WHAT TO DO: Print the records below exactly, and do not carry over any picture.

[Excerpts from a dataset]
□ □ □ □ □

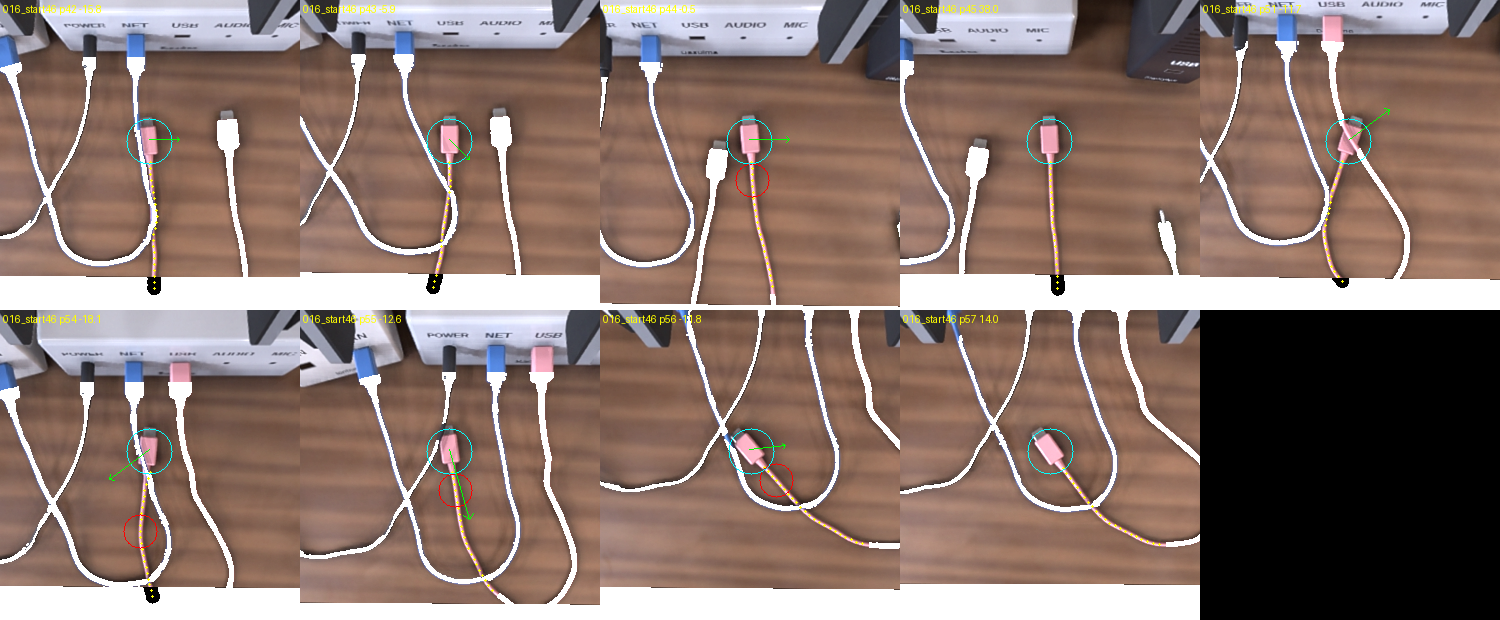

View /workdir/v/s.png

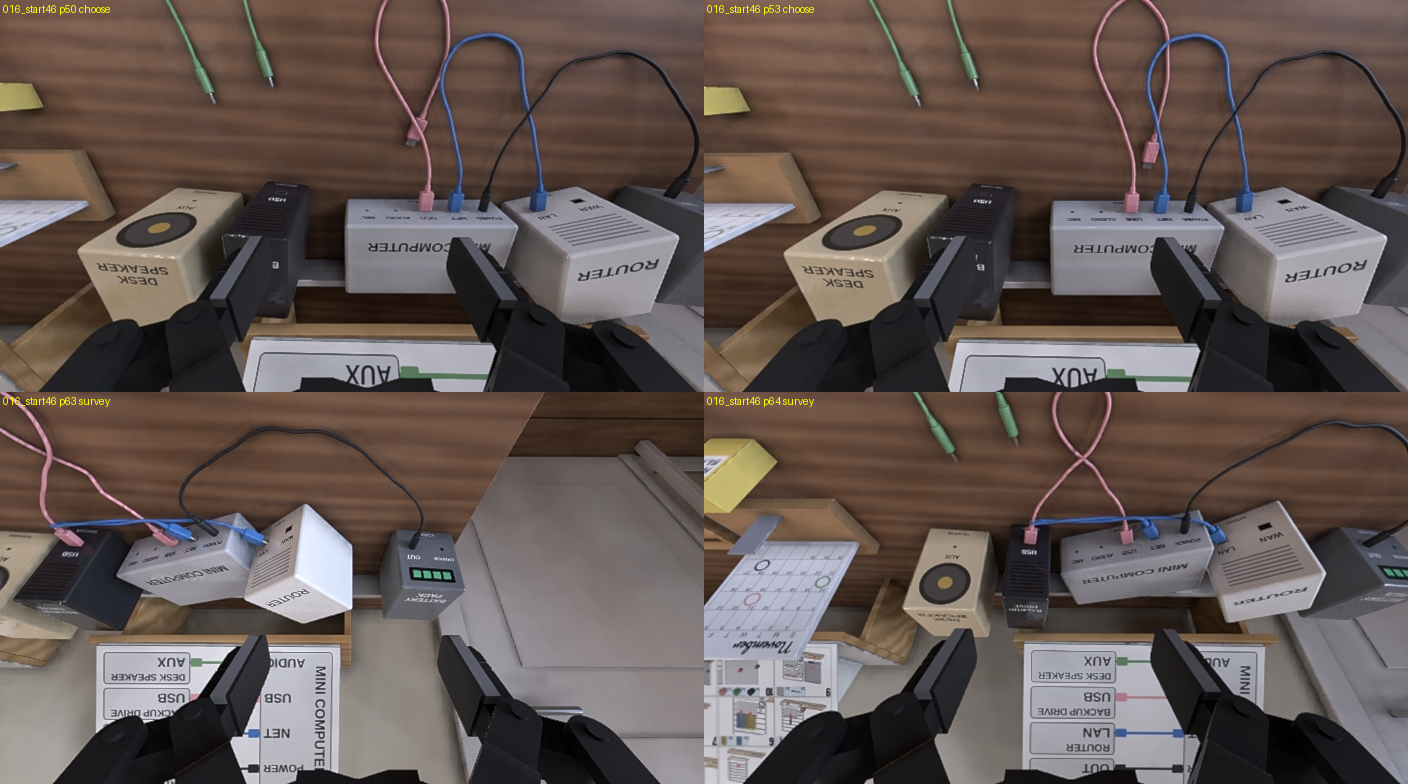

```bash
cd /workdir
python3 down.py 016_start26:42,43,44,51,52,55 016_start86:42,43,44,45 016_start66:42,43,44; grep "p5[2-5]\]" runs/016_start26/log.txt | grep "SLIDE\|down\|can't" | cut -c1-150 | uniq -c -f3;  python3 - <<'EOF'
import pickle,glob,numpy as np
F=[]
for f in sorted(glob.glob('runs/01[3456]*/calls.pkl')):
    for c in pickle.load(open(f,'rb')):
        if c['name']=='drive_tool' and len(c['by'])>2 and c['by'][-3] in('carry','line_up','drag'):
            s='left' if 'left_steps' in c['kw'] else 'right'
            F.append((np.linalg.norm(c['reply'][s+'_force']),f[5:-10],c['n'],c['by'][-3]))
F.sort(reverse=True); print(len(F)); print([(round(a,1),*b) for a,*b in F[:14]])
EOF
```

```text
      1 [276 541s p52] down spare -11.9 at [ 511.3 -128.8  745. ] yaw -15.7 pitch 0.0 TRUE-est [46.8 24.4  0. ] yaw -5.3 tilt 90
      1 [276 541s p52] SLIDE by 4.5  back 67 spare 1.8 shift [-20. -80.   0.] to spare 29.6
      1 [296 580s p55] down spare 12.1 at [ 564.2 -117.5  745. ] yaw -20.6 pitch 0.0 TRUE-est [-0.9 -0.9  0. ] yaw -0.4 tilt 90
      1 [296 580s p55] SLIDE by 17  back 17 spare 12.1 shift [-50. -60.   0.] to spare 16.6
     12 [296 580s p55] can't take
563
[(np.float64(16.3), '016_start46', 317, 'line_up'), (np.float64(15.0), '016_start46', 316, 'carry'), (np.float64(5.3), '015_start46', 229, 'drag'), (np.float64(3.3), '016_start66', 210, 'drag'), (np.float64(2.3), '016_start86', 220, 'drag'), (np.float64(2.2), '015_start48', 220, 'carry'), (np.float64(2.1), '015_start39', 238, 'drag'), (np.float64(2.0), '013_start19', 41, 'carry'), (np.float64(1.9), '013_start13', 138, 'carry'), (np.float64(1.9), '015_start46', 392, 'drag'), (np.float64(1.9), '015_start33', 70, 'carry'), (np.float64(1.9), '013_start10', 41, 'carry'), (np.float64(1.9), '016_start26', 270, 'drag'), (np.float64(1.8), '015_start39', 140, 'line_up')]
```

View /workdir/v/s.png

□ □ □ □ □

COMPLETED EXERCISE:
View /workdir/v/s.png


```bash
cd /workdir
python3 down.py 016_start26:42,43,44,51,52,55 016_start86:42,43,44,45 016_start66:42,43,44; grep "p5[2-5]\]" runs/016_start26/log.txt | grep "SLIDE\|down\|can't" | cut -c1-150 | uniq -c -f3;  python3 - <<'EOF'
import pickle,glob,numpy as np
F=[]
for f in sorted(glob.glob('runs/01[3456]*/calls.pkl')):
    for c in pickle.load(open(f,'rb')):
        if c['name']=='drive_tool' and len(c['by'])>2 and c['by'][-3] in('carry','line_up','drag'):
            s='left' if 'left_steps' in c['kw'] else 'right'
            F.append((np.linalg.norm(c['reply'][s+'_force']),f[5:-10],c['n'],c['by'][-3]))
F.sort(reverse=True); print(len(F)); print([(round(a,1),*b) for a,*b in F[:14]])
EOF
```

```text
      1 [276 541s p52] down spare -11.9 at [ 511.3 -128.8  745. ] yaw -15.7 pitch 0.0 TRUE-est [46.8 24.4  0. ] yaw -5.3 tilt 90
      1 [276 541s p52] SLIDE by 4.5  back 67 spare 1.8 shift [-20. -80.   0.] to spare 29.6
      1 [296 580s p55] down spare 12.1 at [ 564.2 -117.5  745. ] yaw -20.6 pitch 0.0 TRUE-est [-0.9 -0.9  0. ] yaw -0.4 tilt 90
      1 [296 580s p55] SLIDE by 17  back 17 spare 12.1 shift [-50. -60.   0.] to spare 16.6
     12 [296 580s p55] can't take
563
[(np.float64(16.3), '016_start46', 317, 'line_up'), (np.float64(15.0), '016_start46', 316, 'carry'), (np.float64(5.3), '015_start46', 229, 'drag'), (np.float64(3.3), '016_start66', 210, 'drag'), (np.float64(2.3), '016_start86', 220, 'drag'), (np.float64(2.2), '015_start48', 220, 'carry'), (np.float64(2.1), '015_start39', 238, 'drag'), (np.float64(2.0), '013_start19', 41, 'carry'), (np.float64(1.9), '013_start13', 138, 'carry'), (np.float64(1.9), '015_start46', 392, 'drag'), (np.float64(1.9), '015_start33', 70, 'carry'), (np.float64(1.9), '013_start10', 41, 'carry'), (np.float64(1.9), '016_start26', 270, 'drag'), (np.float64(1.8), '015_start39', 140, 'line_up')]
```

View /workdir/v/s.png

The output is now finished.